It's been a long time since mobile phones were used solely as phones. Banking transactions are carried out, event tickets purchased, and music consumed — all on mobile phones. But the variety of applications also means increased security risks for users. To protect confidential data (and thus, safeguard privacy), the SEPIA (Secure, Embedded Platform with advanced process Isolation and Anonymity capabilities) EU project has been established.
More and more people are using mobile phones for an increasing number of purposes and the cell phone has become a personal electronic assistant for all occasions.
"People play games on the mobile, buy concert tickets, and use it as a key for access control. Data is stored at every step to allow activities to be assigned to particular phones and thus to specific people," said Kurt Dietrich of the Institute of Applied Information Processing and Communication Technology (IAIK) of Graz University of Technology in Austria.
It’s especially difficult to protect the privacy of individual persons. "When a person executes an access control using a mobile, it is enough to know that the person has permission to enter the building. More information about that person and his or her further activities are not required and should remain confidential," Dietrich added.
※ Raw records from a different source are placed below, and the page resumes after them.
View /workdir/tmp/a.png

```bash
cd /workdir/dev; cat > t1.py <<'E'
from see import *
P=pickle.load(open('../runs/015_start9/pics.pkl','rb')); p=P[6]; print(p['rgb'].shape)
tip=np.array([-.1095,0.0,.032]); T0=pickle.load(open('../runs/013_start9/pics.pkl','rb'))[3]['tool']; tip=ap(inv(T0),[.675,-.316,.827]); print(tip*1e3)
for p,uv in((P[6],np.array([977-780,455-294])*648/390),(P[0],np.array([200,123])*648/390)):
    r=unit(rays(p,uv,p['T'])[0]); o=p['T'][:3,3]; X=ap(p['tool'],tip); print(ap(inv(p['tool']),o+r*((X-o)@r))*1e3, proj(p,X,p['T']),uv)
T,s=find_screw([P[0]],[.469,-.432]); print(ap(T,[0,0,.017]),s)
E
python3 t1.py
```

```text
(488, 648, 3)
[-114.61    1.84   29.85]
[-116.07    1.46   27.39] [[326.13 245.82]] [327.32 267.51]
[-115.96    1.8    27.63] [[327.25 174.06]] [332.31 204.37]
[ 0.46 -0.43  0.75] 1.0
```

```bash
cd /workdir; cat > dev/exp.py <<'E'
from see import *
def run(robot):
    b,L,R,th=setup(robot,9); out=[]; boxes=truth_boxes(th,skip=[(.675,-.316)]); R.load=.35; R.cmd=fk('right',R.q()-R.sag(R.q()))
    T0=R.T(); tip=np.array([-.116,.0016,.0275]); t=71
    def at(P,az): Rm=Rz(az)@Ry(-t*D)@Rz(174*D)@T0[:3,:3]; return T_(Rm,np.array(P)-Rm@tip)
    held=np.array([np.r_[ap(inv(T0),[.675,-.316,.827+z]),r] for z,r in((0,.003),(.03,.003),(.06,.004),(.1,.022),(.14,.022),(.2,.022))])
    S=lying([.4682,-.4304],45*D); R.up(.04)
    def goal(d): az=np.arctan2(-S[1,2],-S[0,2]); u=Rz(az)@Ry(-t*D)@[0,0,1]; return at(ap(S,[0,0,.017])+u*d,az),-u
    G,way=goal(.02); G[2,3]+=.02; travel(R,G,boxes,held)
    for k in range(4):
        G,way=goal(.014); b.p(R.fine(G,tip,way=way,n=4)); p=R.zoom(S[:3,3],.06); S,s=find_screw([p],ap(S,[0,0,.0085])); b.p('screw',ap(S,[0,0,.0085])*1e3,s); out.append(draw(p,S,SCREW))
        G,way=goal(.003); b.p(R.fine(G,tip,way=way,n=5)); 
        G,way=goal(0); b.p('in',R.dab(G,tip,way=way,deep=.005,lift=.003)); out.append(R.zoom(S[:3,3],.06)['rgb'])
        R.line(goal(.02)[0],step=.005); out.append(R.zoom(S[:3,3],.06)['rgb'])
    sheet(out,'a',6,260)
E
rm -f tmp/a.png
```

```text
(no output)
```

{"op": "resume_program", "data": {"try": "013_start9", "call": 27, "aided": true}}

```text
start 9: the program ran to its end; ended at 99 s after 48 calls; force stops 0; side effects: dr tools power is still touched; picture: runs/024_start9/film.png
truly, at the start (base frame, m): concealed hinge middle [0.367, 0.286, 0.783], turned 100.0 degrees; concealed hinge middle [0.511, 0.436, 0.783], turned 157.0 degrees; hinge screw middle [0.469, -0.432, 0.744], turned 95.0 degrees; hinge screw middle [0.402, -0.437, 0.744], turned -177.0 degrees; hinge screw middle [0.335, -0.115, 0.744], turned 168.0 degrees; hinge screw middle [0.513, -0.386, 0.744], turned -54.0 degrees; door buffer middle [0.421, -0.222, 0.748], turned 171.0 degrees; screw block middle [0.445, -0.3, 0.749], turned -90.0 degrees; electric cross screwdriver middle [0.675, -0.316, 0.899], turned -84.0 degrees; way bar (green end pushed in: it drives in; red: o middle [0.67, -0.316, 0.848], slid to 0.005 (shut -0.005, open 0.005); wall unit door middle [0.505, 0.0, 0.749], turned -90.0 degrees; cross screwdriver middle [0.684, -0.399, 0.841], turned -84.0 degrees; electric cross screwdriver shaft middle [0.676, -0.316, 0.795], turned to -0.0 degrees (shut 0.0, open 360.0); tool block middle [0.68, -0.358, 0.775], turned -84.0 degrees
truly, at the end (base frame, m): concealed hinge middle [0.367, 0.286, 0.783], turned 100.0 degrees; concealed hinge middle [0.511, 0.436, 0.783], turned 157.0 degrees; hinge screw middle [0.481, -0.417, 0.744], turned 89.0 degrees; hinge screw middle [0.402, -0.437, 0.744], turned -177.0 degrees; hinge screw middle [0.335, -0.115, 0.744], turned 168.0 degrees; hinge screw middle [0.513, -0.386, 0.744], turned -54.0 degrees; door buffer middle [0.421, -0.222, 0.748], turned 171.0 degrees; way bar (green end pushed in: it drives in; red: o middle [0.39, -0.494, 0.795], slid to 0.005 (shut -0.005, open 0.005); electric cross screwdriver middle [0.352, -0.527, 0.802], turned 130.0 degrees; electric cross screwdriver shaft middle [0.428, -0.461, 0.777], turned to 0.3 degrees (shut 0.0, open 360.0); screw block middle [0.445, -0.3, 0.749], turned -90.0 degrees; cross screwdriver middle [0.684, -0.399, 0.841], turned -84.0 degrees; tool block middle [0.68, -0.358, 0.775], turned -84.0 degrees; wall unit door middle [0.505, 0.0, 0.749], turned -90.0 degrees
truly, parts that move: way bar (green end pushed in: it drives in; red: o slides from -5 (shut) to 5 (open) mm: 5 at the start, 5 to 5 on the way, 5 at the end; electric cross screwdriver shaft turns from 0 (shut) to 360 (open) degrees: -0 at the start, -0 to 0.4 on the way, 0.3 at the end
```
In the framework of SEPIA, Graz University of Technology researchers in cooperation with leading companies in the field (including Infineon, ARM, and brightsight) are aiming to increase security for future generations of mobile phones. "Confidential data protection is [the] number one priority at all development levels — from design to the finished product," Dietrich said. Focus of the research at IAIK is on anonymity-preserving processes. Furthermore, the researchers want to develop new security mechanisms for mobile phone processors of the future.
SEPIA will focus on three topics: Security enhancements of mobile platforms, cryptography, and privacy protecting technologies, as well as delta-evaluation and certification methodologies. A major objective of SEPIA is to define a next-generation security-architecture for mobile and embedded systems, addressing topics such as isolated execution space, virtualization, and secure protection of confidential data. Moreover, privacy protecting mechanisms, based on strong cryptography and time- and cost-efficient certification processes, reducing the time from design to market, will be researched in the project. In SEPIA, establishing trustworthiness is seen as an asset that is considered right from the design phase rather than being addressed as add-on feature. SEPIA will include theoretical and practical research as well as the development of proof-of-concept prototypes. All these efforts will result in the SEPIA reference platform which will be disseminated via demonstrators and as an open platform for further research and product development.